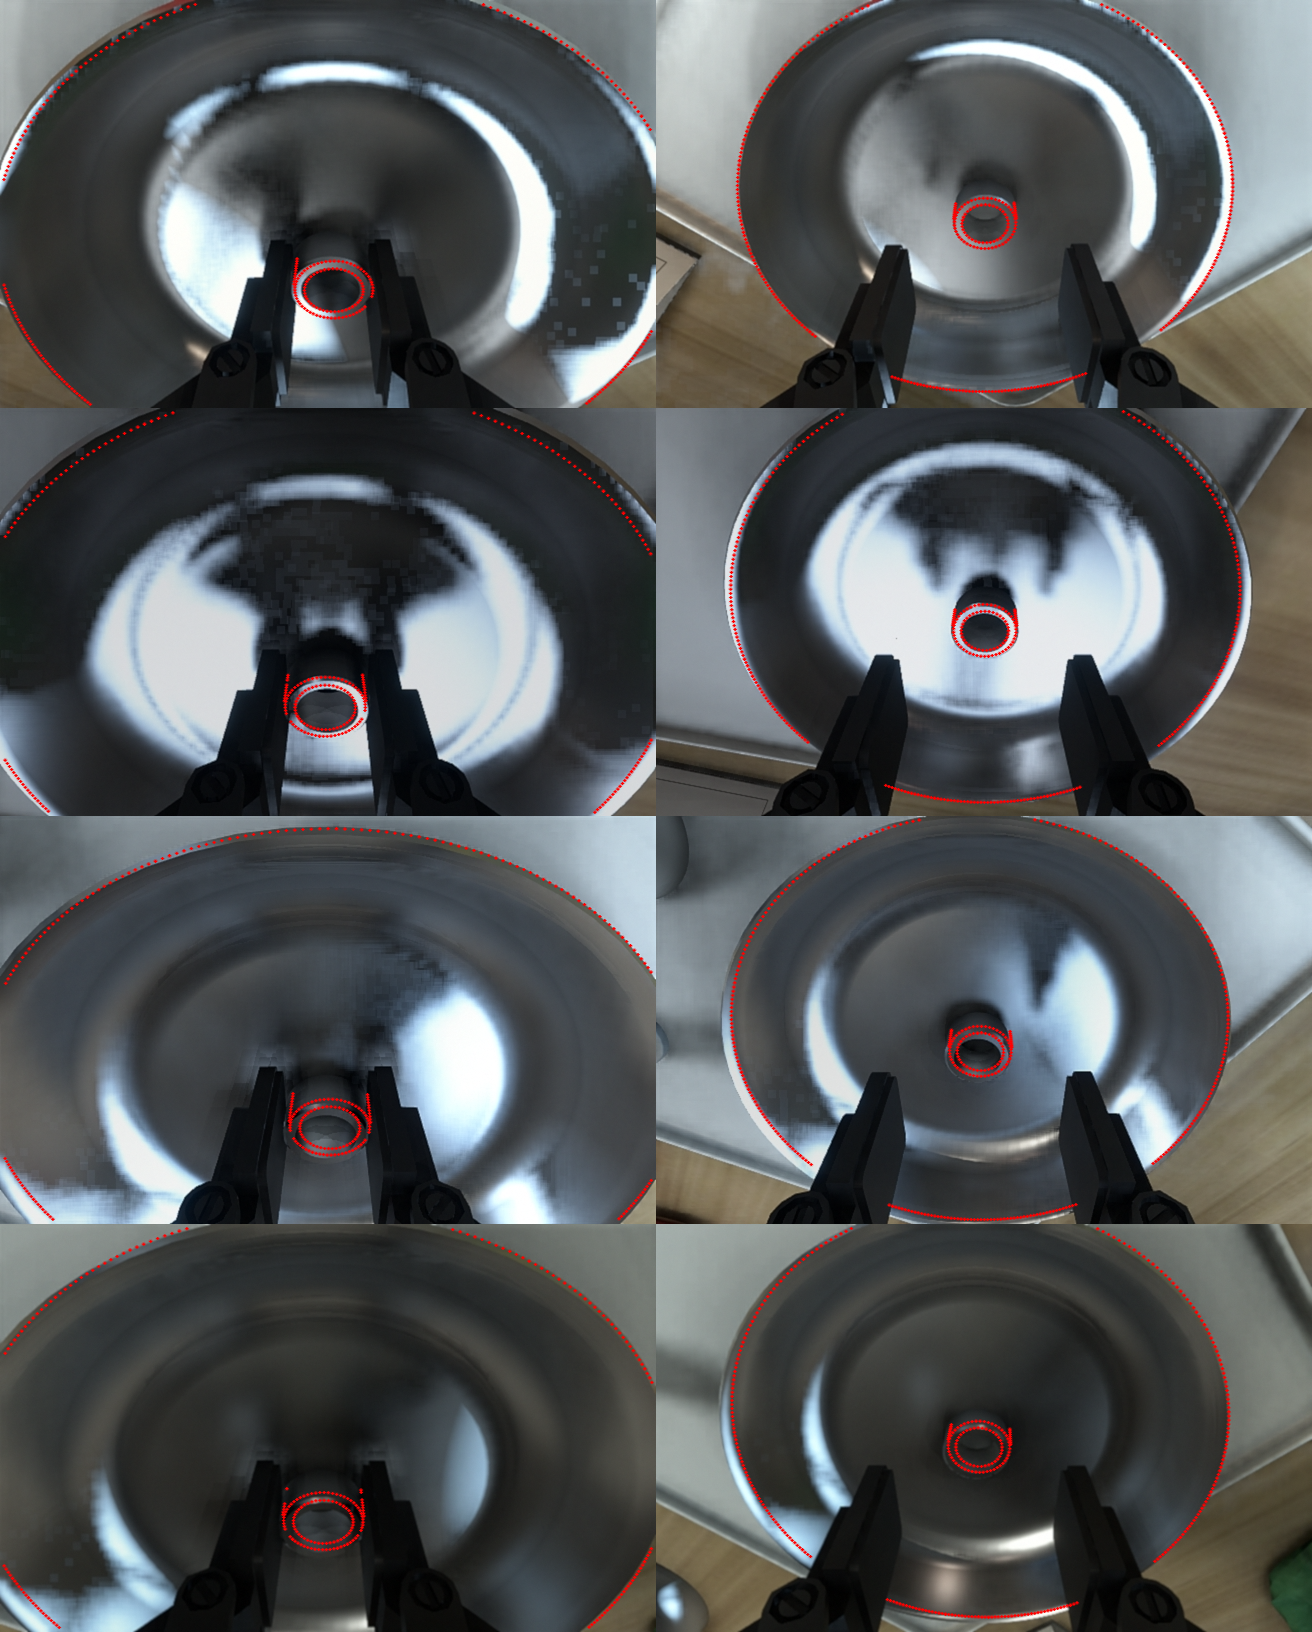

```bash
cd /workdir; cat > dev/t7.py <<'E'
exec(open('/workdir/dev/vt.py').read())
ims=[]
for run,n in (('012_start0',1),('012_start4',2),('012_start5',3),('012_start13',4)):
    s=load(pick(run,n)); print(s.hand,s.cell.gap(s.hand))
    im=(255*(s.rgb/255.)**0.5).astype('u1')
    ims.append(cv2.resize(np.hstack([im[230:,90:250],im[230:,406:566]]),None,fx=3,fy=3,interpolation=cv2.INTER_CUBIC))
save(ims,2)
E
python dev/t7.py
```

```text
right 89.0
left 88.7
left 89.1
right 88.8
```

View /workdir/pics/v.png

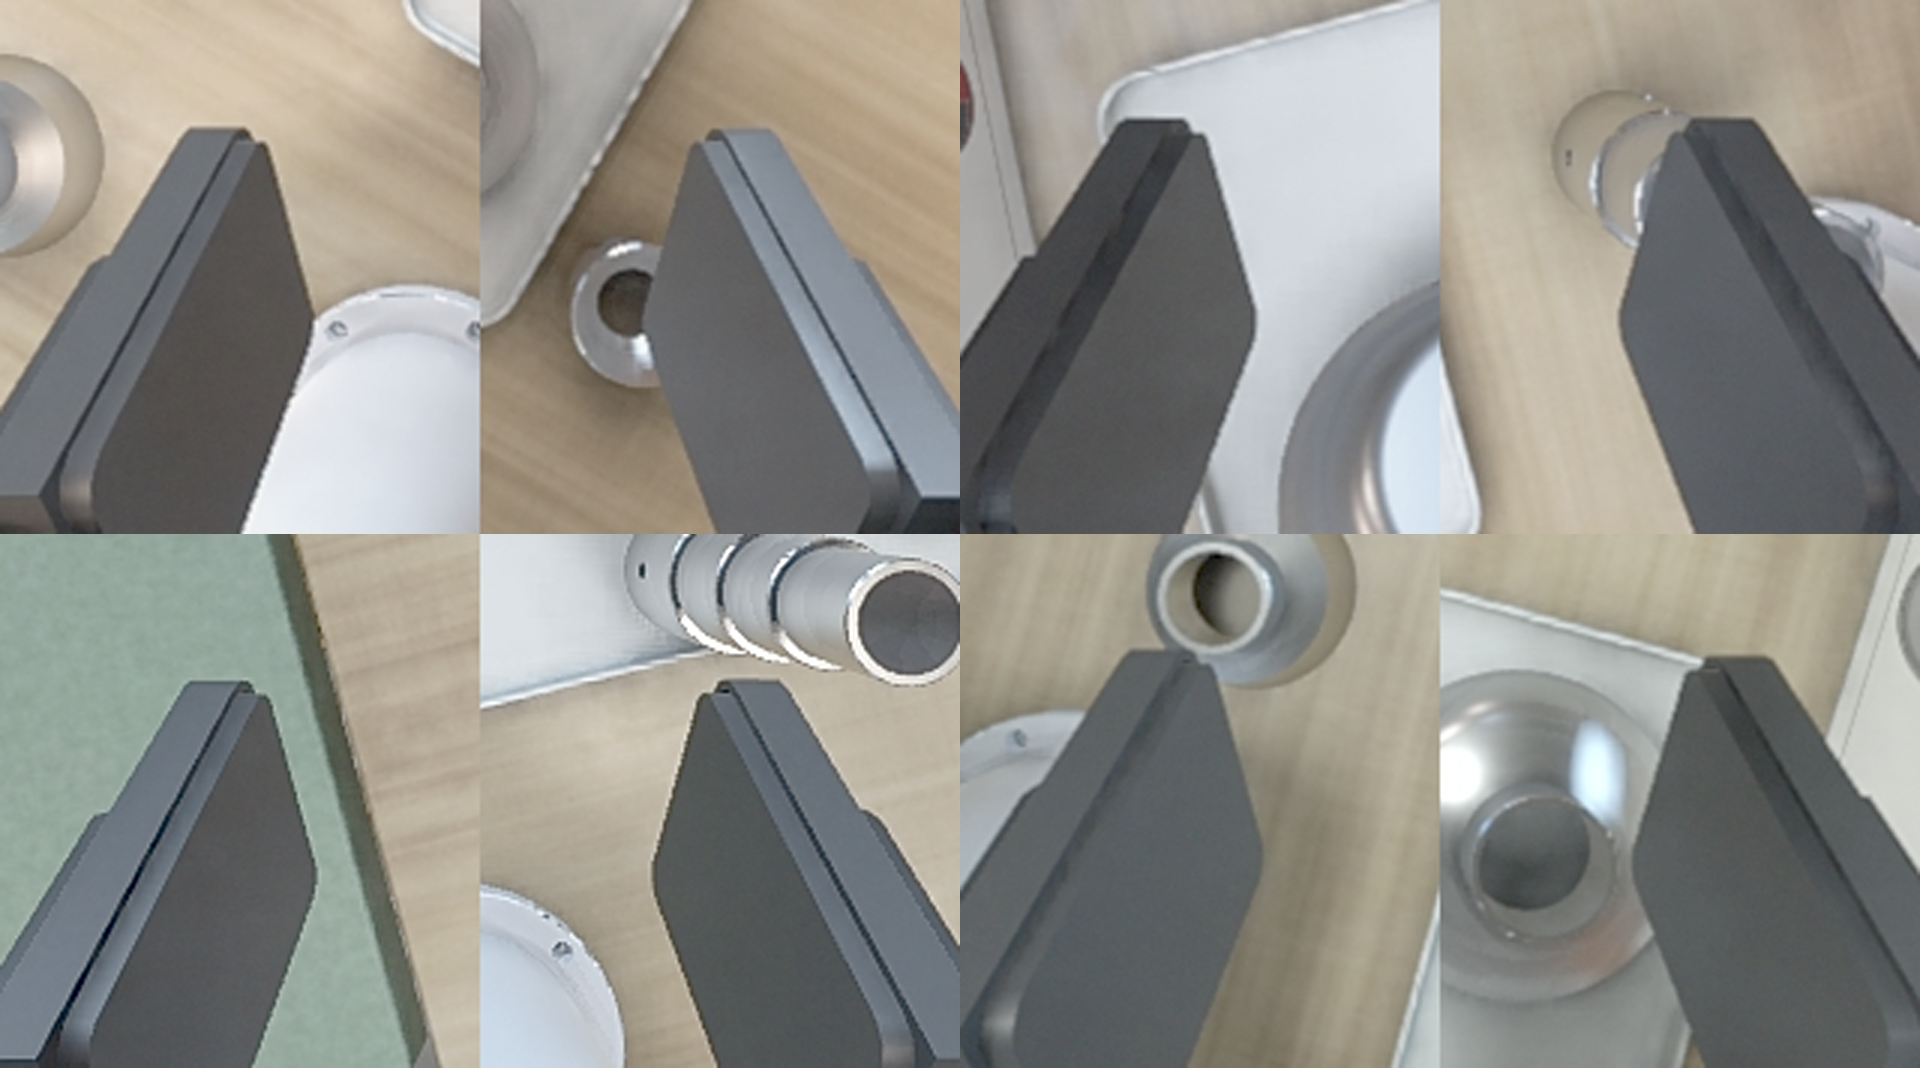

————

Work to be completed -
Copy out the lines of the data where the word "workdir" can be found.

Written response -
cd /workdir; cat > dev/t7.py <<'E'
exec(open('/workdir/dev/vt.py').read())
View /workdir/pics/v.png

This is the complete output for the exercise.